Program/Release Manager

The program manager is responsible for the overall management of the EDW release. This includes the fulfillment of all data requirements, adjusted after identification and analysis of the sources; as well as delivery of the validated, repeatable processes to populate the target databases.

Throughout the release life cycle, the program manager is accountable for all the major milestone deliverables that sit within the responsibility of the EDW development team. This excludes only the detailing of requirements for each project stream and the development of the business intelligence solution that is built on top of the data mart structures.

The program manager must be part of the intake process to determine the scope of each release. To this end, he/she is consulted on the definition of each project’s requirements.

While the program manager is not directly involved in, or responsible for, business intelligence, he/she is kept informed of BI progress to remain responsive to needs that may arise.

Project Manager

The project manager of each stream is directly accountable for the detailed definition of requirements feeding into the EDW, as well as the documentation of BI specifications and the delivery of BI reporting that will draw from the data mart.
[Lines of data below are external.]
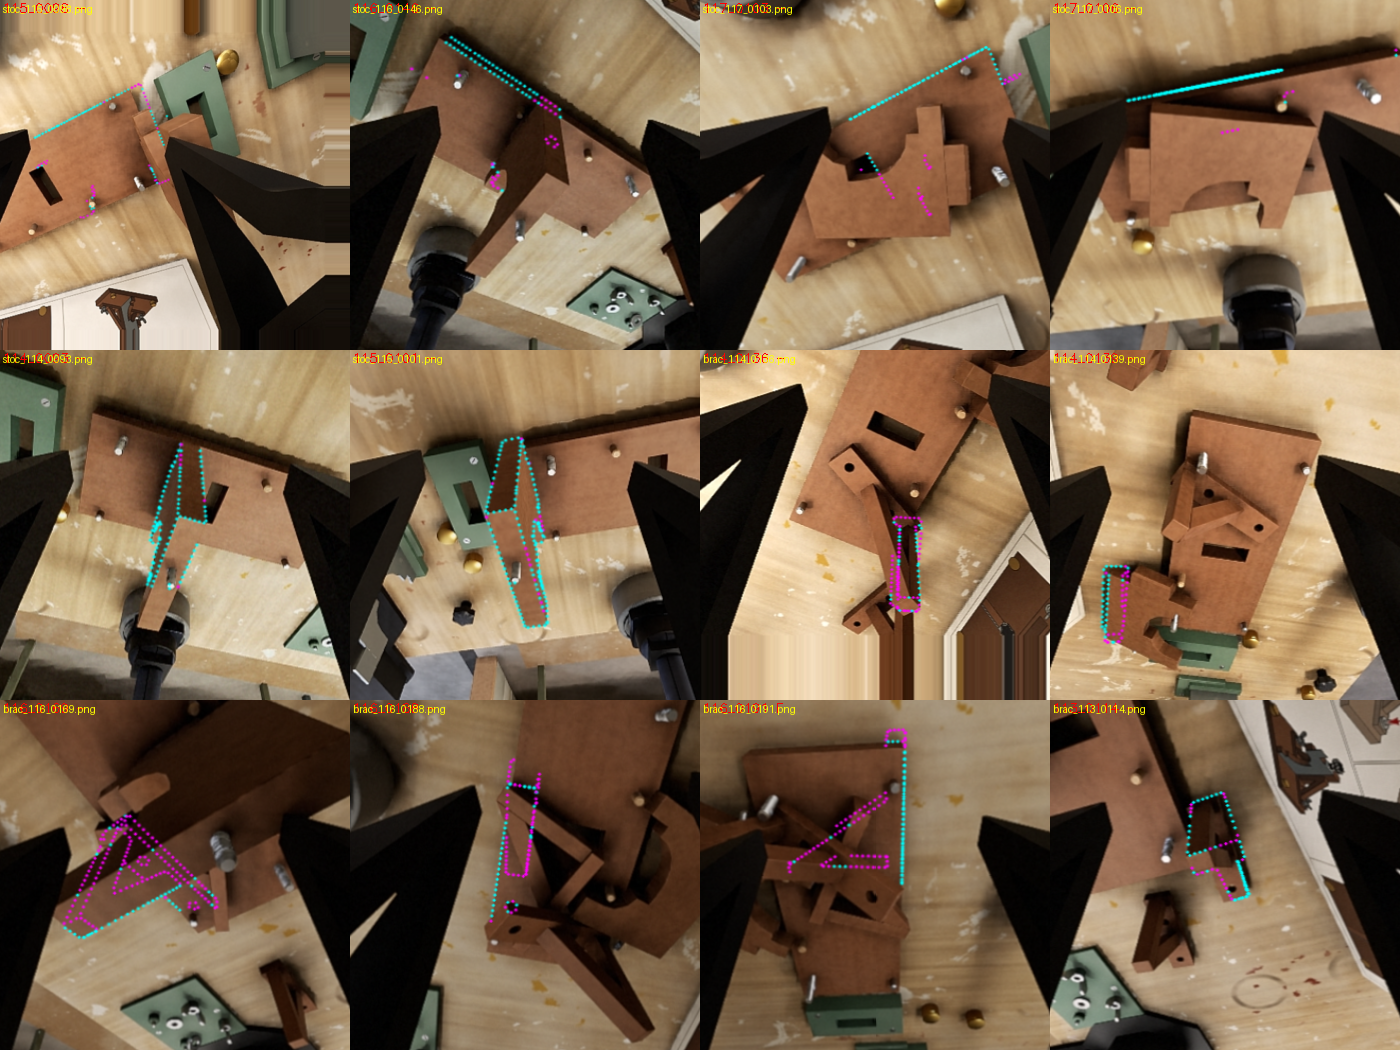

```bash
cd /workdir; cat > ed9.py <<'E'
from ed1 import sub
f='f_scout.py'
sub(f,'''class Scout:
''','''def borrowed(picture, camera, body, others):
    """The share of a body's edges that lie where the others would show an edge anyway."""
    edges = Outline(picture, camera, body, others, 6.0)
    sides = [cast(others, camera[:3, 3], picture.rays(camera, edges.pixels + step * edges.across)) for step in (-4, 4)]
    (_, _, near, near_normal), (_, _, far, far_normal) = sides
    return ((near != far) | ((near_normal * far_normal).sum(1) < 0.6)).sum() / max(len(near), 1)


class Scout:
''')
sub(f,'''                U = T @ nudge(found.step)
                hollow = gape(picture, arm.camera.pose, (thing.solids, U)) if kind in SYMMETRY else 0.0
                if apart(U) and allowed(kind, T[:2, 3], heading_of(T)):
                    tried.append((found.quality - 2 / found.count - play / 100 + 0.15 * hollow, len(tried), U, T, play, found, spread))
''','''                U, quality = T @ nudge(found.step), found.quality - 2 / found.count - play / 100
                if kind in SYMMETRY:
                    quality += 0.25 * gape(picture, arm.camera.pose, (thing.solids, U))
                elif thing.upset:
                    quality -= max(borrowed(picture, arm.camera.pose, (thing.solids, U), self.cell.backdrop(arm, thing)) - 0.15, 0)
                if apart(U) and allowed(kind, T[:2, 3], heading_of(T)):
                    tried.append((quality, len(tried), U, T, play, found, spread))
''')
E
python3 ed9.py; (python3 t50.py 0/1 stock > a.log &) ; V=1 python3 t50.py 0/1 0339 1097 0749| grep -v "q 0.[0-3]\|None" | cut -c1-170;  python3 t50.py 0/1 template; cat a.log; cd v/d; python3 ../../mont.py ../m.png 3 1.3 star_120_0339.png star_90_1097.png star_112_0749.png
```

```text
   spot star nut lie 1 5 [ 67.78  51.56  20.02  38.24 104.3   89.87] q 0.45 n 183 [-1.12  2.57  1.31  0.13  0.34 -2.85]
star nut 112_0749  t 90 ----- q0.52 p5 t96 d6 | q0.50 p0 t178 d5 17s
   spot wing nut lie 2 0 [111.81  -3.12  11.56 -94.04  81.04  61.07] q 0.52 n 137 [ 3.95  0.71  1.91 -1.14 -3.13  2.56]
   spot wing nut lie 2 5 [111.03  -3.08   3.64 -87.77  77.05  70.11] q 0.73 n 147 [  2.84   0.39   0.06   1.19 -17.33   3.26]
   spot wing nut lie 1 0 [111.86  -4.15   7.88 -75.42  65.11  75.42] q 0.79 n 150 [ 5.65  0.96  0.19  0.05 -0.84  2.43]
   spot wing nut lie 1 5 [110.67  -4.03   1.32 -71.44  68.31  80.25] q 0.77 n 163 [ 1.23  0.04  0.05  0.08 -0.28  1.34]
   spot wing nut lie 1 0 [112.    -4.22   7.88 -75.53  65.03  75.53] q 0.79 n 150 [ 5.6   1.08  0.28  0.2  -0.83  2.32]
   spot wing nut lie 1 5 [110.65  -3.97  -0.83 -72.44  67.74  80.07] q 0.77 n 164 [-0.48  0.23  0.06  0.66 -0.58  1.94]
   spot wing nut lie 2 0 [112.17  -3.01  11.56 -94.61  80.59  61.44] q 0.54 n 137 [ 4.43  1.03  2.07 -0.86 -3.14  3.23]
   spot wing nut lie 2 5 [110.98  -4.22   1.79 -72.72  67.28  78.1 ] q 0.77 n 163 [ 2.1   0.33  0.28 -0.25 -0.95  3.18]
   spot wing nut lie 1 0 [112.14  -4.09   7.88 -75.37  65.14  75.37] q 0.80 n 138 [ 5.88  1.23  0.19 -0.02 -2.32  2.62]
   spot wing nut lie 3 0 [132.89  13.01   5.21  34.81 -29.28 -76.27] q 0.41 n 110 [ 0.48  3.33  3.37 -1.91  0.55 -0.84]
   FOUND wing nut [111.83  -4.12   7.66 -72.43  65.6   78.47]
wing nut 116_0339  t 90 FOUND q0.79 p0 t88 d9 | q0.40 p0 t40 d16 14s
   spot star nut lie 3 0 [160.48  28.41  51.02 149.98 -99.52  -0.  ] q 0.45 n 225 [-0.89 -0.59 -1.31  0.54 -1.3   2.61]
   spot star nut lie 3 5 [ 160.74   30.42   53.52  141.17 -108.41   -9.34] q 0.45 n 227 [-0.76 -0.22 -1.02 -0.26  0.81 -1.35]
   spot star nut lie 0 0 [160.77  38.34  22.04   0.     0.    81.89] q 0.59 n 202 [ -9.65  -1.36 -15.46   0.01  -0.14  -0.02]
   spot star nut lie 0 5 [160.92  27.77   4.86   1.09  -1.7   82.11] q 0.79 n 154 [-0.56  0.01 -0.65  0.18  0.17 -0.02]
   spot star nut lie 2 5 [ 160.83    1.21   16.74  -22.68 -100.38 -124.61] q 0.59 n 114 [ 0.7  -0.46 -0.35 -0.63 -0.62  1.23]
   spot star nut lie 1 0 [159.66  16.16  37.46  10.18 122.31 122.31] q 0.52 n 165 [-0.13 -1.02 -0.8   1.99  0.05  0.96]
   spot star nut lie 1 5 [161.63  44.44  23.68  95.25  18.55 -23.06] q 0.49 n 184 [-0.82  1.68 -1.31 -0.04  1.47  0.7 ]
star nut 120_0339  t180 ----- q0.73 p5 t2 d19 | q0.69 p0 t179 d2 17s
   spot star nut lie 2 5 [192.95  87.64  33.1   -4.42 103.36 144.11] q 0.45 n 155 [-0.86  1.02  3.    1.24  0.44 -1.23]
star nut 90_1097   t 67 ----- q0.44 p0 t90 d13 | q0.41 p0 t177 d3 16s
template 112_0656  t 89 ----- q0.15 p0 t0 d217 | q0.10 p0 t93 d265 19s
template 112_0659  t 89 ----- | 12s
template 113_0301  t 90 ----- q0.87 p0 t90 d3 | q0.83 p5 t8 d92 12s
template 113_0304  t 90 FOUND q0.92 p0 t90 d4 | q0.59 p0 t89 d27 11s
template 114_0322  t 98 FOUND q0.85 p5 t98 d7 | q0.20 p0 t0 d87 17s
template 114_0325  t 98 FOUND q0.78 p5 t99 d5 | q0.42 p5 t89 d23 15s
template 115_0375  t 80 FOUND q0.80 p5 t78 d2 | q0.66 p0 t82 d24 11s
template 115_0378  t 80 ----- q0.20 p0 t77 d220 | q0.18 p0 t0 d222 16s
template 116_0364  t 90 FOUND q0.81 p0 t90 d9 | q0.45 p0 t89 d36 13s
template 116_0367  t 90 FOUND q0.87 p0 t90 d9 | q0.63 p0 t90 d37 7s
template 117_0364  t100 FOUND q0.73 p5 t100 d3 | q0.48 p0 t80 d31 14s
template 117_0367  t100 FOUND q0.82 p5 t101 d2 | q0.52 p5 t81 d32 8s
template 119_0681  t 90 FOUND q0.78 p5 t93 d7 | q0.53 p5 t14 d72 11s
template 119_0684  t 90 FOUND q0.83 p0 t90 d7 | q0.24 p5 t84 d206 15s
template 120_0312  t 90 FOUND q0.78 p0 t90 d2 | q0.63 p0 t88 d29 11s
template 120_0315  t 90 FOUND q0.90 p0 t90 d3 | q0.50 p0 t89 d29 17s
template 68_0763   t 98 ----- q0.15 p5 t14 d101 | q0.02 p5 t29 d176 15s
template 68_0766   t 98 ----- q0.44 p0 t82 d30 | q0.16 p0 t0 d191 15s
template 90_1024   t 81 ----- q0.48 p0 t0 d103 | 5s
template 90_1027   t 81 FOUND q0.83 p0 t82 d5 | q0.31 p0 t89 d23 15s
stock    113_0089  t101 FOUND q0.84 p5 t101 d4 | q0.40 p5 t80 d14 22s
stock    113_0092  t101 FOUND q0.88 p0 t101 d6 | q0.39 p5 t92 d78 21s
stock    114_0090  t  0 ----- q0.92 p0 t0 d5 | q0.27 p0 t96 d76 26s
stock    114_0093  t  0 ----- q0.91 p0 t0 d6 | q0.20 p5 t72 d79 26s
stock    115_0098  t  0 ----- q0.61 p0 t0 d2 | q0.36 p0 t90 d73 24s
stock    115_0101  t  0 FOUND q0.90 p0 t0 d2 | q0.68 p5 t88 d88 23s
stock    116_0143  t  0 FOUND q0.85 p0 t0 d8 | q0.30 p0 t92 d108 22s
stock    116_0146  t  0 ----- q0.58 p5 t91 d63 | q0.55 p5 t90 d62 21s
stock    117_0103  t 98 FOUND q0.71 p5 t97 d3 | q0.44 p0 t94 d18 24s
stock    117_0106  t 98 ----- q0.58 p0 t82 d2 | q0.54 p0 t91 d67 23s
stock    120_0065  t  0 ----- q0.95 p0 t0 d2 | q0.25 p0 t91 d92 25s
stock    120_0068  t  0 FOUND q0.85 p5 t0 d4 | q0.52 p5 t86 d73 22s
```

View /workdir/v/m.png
The project manager will not be involved in the development of the EDW, but will remain informed of its progress. Early in the process, it is particularly important that the project manager be apprised of data quality issues that arise through identification and analysis of sources. The system of record is not relevant to an individual project, while the data mart will be a critical aspect of the project’s success; and so the project manager is informed of major milestones in the development of the data mart.

Business Analyst

The business analyst is responsible for the compiling the detailed definition of requirements. It is also the business analyst’s responsibility to identify the sources that will fulfill those requirements. It is to be expected that not all analysts will have the business knowledge to complete the first task as well as the technical knowledge to complete the second. This is a case where a single role could be performed by different people.

The business analyst supports processes that involve, or require input from, analysis. This means that may be actively involved in the analysis of profile results and writing SQL queries to interrogate the source data. He/she will find, amend and compose business definitions of fields. When it comes time to map sources to targets, the analyst will be engaged to communicate his/her understanding to the person writing the document. It may even be the case that the analyst’s skills in documentation mean that he/she writes does the writing.

Data content governance involves insight into the nature and quality of the data. To this end, the business analyst supports this governance process. The analyst is also consulted on the information and reporting requirements to determine suitable structures for the data mart.

Data Steward

The data steward is responsible for governing what data will be brought into the EDW, the governance of definitions for each of the data elements, and the identification and definition of business rules to ensure data quality. This means, that while the business analyst will see that definitions are attached to each field, the data steward must ensure that the definitions are complete and accurate.

The data steward supports processes that depend on an understanding of the business meaning of data. This includes the definition of requirements, the identification and analysis of sources, and the mapping of those sources to the system of record.

The data steward also supports naming standards, although, due to each steward being attached to a given subject area domain, or set of domains, they are not responsible for setting or maintaining these standards.

Data Quality Analyst

The data quality analyst is responsible for assessing the quality of data at various layers. Initially, the quality analyst is engaged in the activity of running the data profiling functions and any interrogation queries. While the data analyst may draft queries, it is ultimately the responsible of the quality analyst to ensure that the analyst’s questions get answered. Later in the development life cycle, the data quality analyst is responsible for testing the data populating the system of record and the data mart.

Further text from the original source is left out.